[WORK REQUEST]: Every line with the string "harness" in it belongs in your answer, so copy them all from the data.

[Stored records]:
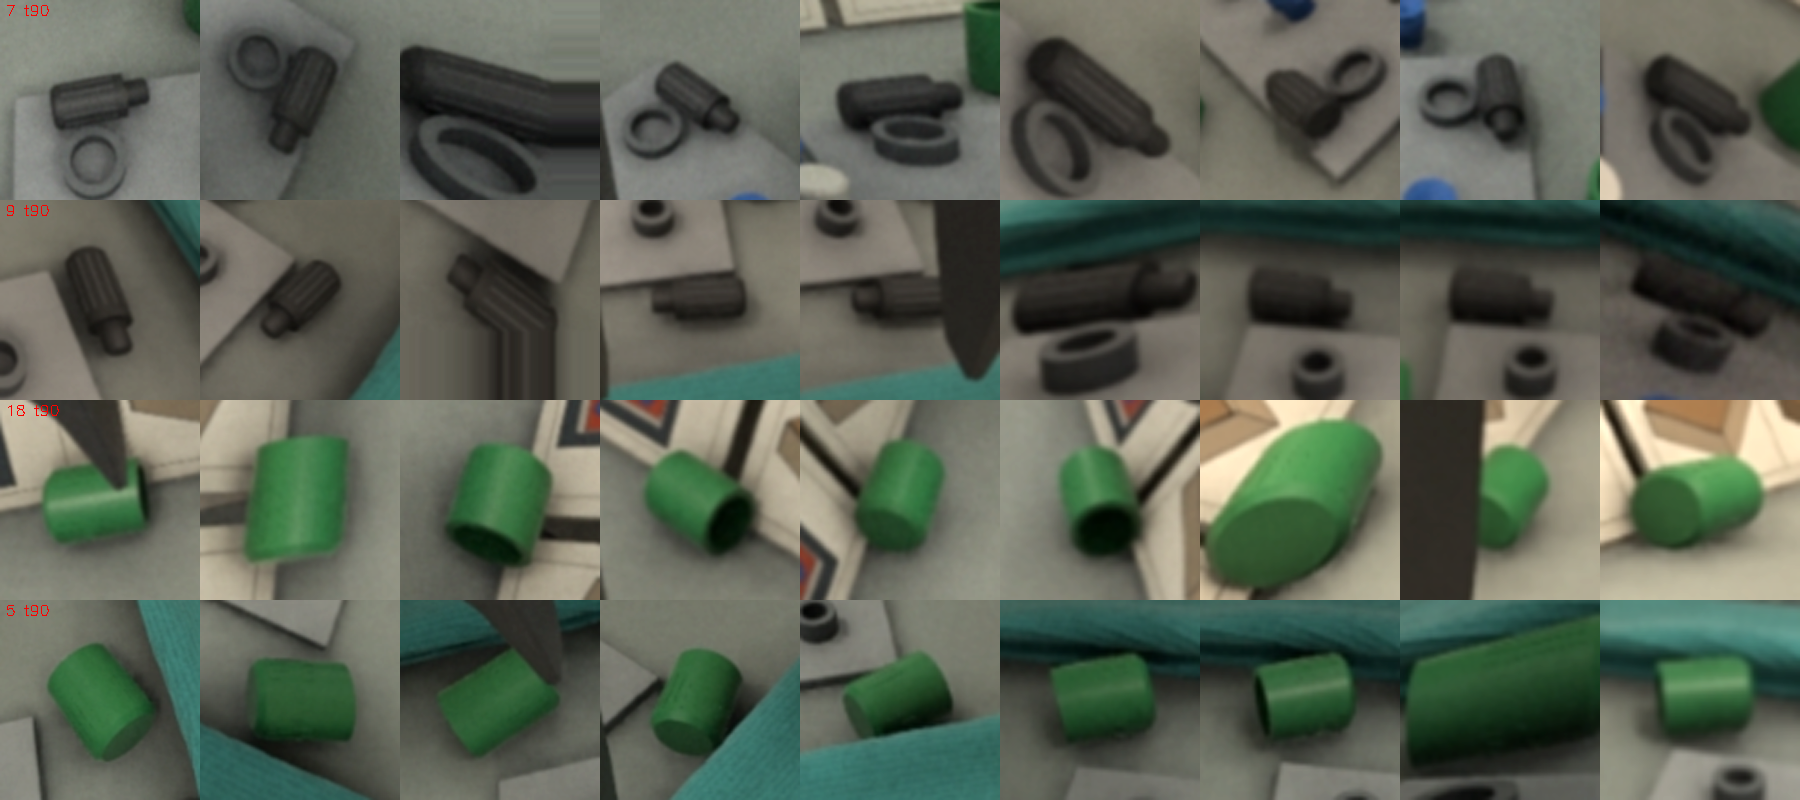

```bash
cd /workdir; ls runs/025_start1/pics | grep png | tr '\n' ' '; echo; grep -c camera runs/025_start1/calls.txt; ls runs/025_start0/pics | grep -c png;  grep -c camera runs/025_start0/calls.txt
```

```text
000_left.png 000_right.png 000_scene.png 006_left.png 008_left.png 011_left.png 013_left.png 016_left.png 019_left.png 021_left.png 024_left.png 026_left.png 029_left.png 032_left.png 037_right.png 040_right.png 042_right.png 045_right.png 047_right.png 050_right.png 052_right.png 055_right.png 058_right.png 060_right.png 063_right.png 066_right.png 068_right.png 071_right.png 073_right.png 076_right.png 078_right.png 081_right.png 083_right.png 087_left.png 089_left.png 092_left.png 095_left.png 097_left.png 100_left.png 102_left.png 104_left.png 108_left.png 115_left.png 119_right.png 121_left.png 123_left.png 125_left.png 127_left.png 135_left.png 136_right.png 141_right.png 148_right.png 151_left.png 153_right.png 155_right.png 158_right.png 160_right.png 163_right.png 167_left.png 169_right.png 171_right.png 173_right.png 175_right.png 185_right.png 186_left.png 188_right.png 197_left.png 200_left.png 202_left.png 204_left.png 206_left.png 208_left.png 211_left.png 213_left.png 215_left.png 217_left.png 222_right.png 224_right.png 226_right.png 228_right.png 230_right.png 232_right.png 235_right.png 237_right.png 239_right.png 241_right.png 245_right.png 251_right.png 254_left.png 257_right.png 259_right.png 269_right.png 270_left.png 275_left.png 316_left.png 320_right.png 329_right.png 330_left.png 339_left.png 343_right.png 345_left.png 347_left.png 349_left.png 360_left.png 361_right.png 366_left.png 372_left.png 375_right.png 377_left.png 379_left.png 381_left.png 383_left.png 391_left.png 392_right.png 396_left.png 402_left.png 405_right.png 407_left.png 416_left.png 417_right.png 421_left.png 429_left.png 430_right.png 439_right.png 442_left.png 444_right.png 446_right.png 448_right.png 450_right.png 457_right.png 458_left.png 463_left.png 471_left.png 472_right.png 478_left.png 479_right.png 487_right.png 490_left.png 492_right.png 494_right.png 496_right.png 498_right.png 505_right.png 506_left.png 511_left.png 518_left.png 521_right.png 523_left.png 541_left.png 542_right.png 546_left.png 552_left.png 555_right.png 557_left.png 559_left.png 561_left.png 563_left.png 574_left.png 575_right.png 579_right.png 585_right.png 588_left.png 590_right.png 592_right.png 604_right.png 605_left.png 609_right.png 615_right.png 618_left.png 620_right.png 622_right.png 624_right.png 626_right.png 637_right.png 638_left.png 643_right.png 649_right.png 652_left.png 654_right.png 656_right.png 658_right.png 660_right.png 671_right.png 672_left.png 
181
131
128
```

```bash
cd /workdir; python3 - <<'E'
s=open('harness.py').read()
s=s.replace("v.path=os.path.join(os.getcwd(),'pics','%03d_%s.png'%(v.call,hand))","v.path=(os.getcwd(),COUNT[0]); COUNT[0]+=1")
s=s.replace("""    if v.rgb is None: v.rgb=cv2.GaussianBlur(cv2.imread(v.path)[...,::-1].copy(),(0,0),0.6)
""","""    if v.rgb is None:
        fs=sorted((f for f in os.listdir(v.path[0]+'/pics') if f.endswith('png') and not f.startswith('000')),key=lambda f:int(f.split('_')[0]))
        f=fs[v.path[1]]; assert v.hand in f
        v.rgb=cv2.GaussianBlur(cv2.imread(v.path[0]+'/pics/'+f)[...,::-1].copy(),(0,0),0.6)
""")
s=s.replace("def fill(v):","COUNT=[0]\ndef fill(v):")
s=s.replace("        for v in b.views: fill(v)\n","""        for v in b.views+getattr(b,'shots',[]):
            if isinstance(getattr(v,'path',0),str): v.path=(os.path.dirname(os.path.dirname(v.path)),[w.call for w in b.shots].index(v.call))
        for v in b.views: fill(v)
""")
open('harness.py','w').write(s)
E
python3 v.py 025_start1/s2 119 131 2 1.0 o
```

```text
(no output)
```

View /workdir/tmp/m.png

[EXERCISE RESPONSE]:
s=open('harness.py').read()
open('harness.py','w').write(s)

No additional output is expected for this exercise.